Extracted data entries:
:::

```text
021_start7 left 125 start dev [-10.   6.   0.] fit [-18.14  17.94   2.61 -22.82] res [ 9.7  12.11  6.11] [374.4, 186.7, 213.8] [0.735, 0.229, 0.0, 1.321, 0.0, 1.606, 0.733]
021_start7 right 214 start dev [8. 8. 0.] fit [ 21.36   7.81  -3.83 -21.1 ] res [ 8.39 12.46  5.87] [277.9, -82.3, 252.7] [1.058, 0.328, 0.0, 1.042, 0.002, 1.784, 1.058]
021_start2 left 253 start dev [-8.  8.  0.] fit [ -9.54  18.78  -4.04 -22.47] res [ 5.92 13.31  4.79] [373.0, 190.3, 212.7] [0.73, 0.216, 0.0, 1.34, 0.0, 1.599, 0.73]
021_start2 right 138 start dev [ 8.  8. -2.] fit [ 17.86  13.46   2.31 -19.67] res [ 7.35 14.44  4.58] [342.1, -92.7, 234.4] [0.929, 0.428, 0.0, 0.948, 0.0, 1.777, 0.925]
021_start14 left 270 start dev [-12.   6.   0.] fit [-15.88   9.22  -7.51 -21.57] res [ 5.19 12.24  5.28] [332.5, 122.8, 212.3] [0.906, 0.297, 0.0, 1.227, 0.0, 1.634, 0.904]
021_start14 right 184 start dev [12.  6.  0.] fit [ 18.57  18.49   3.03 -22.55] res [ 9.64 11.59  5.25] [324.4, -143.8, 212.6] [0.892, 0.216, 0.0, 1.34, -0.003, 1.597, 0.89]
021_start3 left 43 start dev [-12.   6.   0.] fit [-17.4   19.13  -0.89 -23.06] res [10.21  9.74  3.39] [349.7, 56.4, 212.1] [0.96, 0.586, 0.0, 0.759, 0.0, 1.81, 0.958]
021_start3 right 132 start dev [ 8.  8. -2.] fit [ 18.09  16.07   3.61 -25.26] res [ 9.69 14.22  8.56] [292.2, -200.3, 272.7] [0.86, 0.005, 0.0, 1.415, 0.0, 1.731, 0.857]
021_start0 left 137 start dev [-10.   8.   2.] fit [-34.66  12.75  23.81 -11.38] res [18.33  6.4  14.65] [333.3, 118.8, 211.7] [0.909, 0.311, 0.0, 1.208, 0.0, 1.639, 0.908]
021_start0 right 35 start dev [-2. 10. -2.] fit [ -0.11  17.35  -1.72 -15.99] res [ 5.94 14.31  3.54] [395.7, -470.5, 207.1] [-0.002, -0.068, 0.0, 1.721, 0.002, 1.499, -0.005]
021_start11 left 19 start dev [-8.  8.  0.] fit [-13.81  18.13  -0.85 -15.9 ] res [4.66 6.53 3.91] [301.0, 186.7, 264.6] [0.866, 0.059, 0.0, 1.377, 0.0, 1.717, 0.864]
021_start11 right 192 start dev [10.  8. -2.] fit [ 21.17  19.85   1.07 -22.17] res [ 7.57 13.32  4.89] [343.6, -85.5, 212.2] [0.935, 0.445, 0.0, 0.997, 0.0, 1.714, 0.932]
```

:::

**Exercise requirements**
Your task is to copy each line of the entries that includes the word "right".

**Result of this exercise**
021_start7 right 214 start dev [8. 8. 0.] fit [ 21.36   7.81  -3.83 -21.1 ] res [ 8.39 12.46  5.87] [277.9, -82.3, 252.7] [1.058, 0.328, 0.0, 1.042, 0.002, 1.784, 1.058]
021_start2 right 138 start dev [ 8.  8. -2.] fit [ 17.86  13.46   2.31 -19.67] res [ 7.35 14.44  4.58] [342.1, -92.7, 234.4] [0.929, 0.428, 0.0, 0.948, 0.0, 1.777, 0.925]
021_start14 right 184 start dev [12.  6.  0.] fit [ 18.57  18.49   3.03 -22.55] res [ 9.64 11.59  5.25] [324.4, -143.8, 212.6] [0.892, 0.216, 0.0, 1.34, -0.003, 1.597, 0.89]
021_start3 right 132 start dev [ 8.  8. -2.] fit [ 18.09  16.07   3.61 -25.26] res [ 9.69 14.22  8.56] [292.2, -200.3, 272.7] [0.86, 0.005, 0.0, 1.415, 0.0, 1.731, 0.857]
021_start0 right 35 start dev [-2. 10. -2.] fit [ -0.11  17.35  -1.72 -15.99] res [ 5.94 14.31  3.54] [395.7, -470.5, 207.1] [-0.002, -0.068, 0.0, 1.721, 0.002, 1.499, -0.005]
021_start11 right 192 start dev [10.  8. -2.] fit [ 21.17  19.85   1.07 -22.17] res [ 7.57 13.32  4.89] [343.6, -85.5, 212.2] [0.935, 0.445, 0.0, 0.997, 0.0, 1.714, 0.932]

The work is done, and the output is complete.